Don't forget

Don't forget to post a comment about your Shabbat celebration and/or the discussion your family had at the Shabbat dinner table this week! If you don't see the comments box beneath the post, click on the title of the post and it should take you to a page with a comments section at the bottom.



Friday, September 24, 2010

Shabbat Table Talk for Chol Ha-Moeid Sukkot

We are so blessed in this season because it is just so full of holidays!  Rosh Hashanah and Yom Kippur have passed and we are now in the midst of one of my favorite holidays: Sukkot! 


Sukkot, much like the American holiday of Thanksgiving, is a harvest holiday when we thank God for providing food for our tables and a roof over our heads. 

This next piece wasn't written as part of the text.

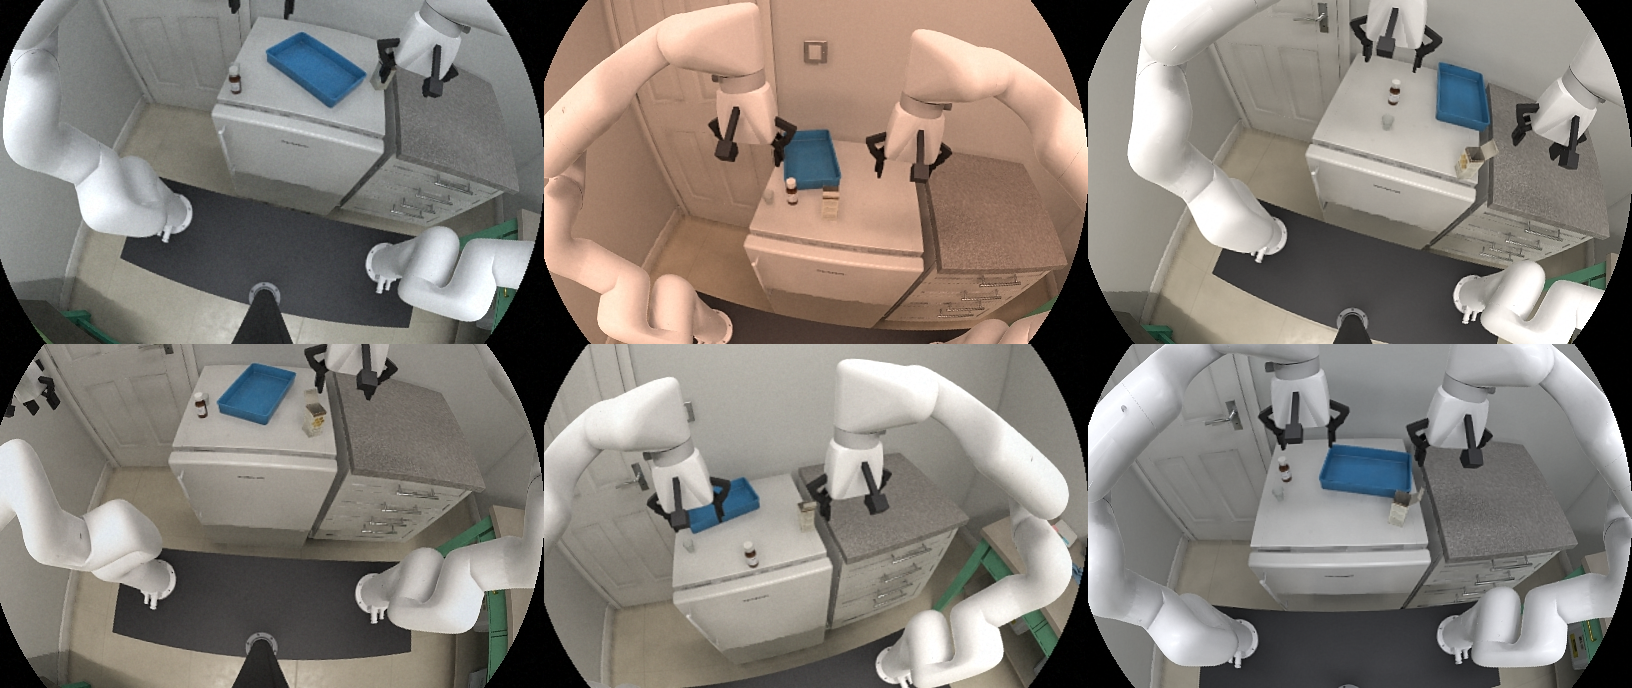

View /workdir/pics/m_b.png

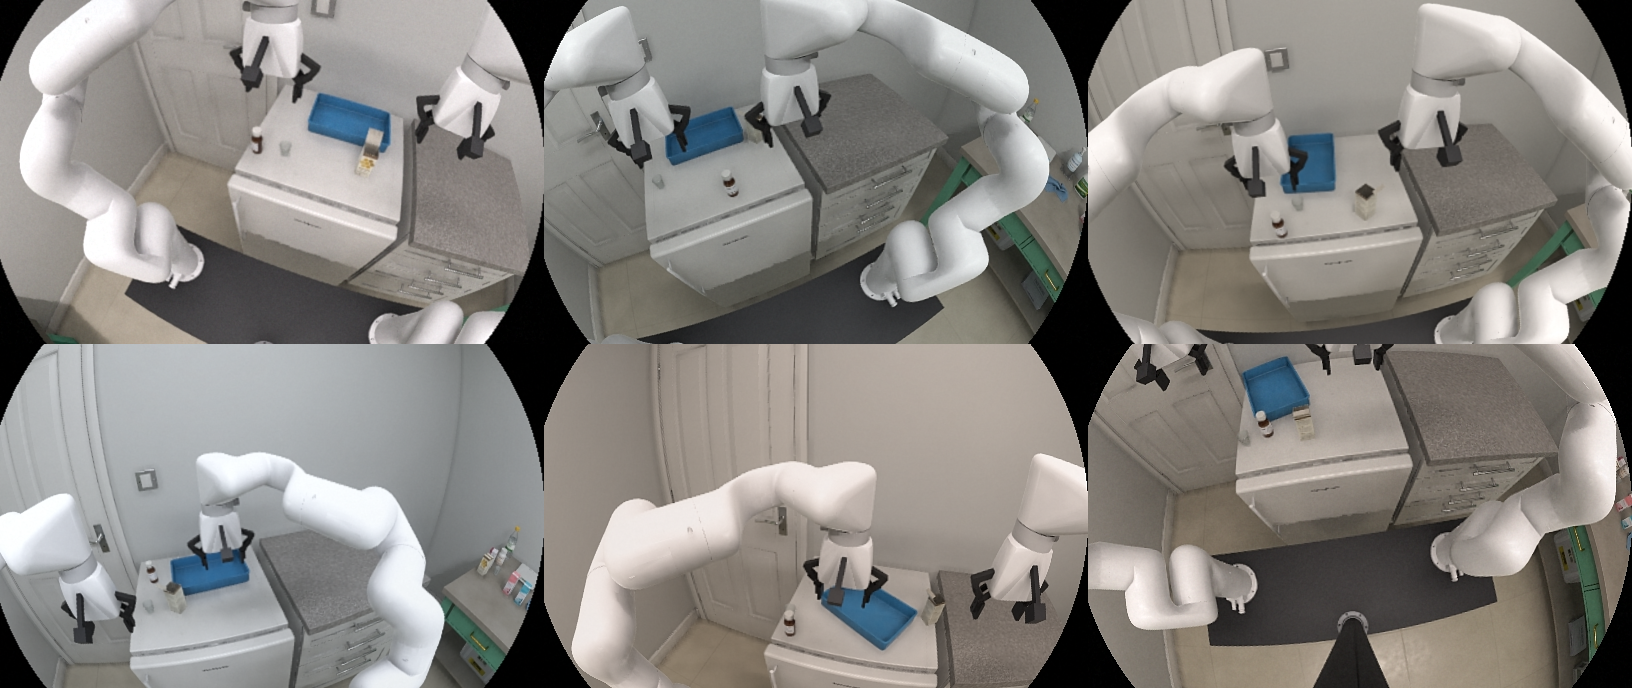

Now, probably very few of us have our own sukkot ("sukkot" is the plural of "sukkah") at our homes.  But we have one here at Temple that everyone can make use of, and in Israel, if you walked around Jerusalem now you would see SO many sukkot!  Even restaurants have their own sukkot so people can eat out at a restaurant, but still observe the mitzvah of eating inside the sukkah.


There are a number of wonderful mitzvahs that we do on Sukkot:


(1) Shaking the lulav and the etrog
(2) Spending time in the sukkah (sleeping in the sukkah even!)
(3) Eating in the Sukkah
(4) Inviting guests into the sukkah.


I would like to fovus on that last mitzvah:  Inviting guests into the sukkah.  This is one of my very favorite traditions of Sukkot.  This is called "Ushpizin," or "Hachnasat Orchim," welcoming guests.  It is traditional to invite people into the sukkah to share a meal and a great conversation. 


So my question to all of you this week, that I hope you can take some time with your family to talk about (around your Shabbat dinner table, or in your Sukkah, or just sitting on the couch on Shabbat afternoon):


If you could invite anyone, from any time period (past, present, or future), into your Sukkah to share a meal and have a conversation, who would you invite?  What would you want to talk about?  Why?


Or, if you have lots of ideas, there are 7 days of Sukkot.  Who are your top 7 people you'd like to invite into your Sukkah?






Shabbat Shalom & Chag Sameach!

1 comment:

  1. This is the first time that I've seen the blog -- what a great idea! "Table Talk" seems like a practical way to welcome Shabbat into our home and integrate Judaism into our daily lives. I look forward to using these ideas to prompt interesting spiritual discussions with my family. Thank you, Rabbi Segal.